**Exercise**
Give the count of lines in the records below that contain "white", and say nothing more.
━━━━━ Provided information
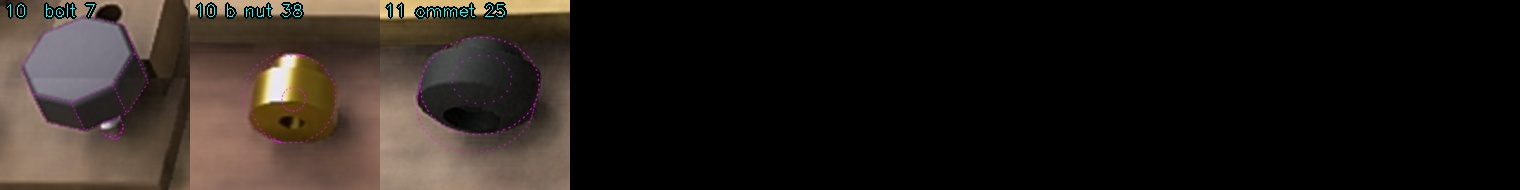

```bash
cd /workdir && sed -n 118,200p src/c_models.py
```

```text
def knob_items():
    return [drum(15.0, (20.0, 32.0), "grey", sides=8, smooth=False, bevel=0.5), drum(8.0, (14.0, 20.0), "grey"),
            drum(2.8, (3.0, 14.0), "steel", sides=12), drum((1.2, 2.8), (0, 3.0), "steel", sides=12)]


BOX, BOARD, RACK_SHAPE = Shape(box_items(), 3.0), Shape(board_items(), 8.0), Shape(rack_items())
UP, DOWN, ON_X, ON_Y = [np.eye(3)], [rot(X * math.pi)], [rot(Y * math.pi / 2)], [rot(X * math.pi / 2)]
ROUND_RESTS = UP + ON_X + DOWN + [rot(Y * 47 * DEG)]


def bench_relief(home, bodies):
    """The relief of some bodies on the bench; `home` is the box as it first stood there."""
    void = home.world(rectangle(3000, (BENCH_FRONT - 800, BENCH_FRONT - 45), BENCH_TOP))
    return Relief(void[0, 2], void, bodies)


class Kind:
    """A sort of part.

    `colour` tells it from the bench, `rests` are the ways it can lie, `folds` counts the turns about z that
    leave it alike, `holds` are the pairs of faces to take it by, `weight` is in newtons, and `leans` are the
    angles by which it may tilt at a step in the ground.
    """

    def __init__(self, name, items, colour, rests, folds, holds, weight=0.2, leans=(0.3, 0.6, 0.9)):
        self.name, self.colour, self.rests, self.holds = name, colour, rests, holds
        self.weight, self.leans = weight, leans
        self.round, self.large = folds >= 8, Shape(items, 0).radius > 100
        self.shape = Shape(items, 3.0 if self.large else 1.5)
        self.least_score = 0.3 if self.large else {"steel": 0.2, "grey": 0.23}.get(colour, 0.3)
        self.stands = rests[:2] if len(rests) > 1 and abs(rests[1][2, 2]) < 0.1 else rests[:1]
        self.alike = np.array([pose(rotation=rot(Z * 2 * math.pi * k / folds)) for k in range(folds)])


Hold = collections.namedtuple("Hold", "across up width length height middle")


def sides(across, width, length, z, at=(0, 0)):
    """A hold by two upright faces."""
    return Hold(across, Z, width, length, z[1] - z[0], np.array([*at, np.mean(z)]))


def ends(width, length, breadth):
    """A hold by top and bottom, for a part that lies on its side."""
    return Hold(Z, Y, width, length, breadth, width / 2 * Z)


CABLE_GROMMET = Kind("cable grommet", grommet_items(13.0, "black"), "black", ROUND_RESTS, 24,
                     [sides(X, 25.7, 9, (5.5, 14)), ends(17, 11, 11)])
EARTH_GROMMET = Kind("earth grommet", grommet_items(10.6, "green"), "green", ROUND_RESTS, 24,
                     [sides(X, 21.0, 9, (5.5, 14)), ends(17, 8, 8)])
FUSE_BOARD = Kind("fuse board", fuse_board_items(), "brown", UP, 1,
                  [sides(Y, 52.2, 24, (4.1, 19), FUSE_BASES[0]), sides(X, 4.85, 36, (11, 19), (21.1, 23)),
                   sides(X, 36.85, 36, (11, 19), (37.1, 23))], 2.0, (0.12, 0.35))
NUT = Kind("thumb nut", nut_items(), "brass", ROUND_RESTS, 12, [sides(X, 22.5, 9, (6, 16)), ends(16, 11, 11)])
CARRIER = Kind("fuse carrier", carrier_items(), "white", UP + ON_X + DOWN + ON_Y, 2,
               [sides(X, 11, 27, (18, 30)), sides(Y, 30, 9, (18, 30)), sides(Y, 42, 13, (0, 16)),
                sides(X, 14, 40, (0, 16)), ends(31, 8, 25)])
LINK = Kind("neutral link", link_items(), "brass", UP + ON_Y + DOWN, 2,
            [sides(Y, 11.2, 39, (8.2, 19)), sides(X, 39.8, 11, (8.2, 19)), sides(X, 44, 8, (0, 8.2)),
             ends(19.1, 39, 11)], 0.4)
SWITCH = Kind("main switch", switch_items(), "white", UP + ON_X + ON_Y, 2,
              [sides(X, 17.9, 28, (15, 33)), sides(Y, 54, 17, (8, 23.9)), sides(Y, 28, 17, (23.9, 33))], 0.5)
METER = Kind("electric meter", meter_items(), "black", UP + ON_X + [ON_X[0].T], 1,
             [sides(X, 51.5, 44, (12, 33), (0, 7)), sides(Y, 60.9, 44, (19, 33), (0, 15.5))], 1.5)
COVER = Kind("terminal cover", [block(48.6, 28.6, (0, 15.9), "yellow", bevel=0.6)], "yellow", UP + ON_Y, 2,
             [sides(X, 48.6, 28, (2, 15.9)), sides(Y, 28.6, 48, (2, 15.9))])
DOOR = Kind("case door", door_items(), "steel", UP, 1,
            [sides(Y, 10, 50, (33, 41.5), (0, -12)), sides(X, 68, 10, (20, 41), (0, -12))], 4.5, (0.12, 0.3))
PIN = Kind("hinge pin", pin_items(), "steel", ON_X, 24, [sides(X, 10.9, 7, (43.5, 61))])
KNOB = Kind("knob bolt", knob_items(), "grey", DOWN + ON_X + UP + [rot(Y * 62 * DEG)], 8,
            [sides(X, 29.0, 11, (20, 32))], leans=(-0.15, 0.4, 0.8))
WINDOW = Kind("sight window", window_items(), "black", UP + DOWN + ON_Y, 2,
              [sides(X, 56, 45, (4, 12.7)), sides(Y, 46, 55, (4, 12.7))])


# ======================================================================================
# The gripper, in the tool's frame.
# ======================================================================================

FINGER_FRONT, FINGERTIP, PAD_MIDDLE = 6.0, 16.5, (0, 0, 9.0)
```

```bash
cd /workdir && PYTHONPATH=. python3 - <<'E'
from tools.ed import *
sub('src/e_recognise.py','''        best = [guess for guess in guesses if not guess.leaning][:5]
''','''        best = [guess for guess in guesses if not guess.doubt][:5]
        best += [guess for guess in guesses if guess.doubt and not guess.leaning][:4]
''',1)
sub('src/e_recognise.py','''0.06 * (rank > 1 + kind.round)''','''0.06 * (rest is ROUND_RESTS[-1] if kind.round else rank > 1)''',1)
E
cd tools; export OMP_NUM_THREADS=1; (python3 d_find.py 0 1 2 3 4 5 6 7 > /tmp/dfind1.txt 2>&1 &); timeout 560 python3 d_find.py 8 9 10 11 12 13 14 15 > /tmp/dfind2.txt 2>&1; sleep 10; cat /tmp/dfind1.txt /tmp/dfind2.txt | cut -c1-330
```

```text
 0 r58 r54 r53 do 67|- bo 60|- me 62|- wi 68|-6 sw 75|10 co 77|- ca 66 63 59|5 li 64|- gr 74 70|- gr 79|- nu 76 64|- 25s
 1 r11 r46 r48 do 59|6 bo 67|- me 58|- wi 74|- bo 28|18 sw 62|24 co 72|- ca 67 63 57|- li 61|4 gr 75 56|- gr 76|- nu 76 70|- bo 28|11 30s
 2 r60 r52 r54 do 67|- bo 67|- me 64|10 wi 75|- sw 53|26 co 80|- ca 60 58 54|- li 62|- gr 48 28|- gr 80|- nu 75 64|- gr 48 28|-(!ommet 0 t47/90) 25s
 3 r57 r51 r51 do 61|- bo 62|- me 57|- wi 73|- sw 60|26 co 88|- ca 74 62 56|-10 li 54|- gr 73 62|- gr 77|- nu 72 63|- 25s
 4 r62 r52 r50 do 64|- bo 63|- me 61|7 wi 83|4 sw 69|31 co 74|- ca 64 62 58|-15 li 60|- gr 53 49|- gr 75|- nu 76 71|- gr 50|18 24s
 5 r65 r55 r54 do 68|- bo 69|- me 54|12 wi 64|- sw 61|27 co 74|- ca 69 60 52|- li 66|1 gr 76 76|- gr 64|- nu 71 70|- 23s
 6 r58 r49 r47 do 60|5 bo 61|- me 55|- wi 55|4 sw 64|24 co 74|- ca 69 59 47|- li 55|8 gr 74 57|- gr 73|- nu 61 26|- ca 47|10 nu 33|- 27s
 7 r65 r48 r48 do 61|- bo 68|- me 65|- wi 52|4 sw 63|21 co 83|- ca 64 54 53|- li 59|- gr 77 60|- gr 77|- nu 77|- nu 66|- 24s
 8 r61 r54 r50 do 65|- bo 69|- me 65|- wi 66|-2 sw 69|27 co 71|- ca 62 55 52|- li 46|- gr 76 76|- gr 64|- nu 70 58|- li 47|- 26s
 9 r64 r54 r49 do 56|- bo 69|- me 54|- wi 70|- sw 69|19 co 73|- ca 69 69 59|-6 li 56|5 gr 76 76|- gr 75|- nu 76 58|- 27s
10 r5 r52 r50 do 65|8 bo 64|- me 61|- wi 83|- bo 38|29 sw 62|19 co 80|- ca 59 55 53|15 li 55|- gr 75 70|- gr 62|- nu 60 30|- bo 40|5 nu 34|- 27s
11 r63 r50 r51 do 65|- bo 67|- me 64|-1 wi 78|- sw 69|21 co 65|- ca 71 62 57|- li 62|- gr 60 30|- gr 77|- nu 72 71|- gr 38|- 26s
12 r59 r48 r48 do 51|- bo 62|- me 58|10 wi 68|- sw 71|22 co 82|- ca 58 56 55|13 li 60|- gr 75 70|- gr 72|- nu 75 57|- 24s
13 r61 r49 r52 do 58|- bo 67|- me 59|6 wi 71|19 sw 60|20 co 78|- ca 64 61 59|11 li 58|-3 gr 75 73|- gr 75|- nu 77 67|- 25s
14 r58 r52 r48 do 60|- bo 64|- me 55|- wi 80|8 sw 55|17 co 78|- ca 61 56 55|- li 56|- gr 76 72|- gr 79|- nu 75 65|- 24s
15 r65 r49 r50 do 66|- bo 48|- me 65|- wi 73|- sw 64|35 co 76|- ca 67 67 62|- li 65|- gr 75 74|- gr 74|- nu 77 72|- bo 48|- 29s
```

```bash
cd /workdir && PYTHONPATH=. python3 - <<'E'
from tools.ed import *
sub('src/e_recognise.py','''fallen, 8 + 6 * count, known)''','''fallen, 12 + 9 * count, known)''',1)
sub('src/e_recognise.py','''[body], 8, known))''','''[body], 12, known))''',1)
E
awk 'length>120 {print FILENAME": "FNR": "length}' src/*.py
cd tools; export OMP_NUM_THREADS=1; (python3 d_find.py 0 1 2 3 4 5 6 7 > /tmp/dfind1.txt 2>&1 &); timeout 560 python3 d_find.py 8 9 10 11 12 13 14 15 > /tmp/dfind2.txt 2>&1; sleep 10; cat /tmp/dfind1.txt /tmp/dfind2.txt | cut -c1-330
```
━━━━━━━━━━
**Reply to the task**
2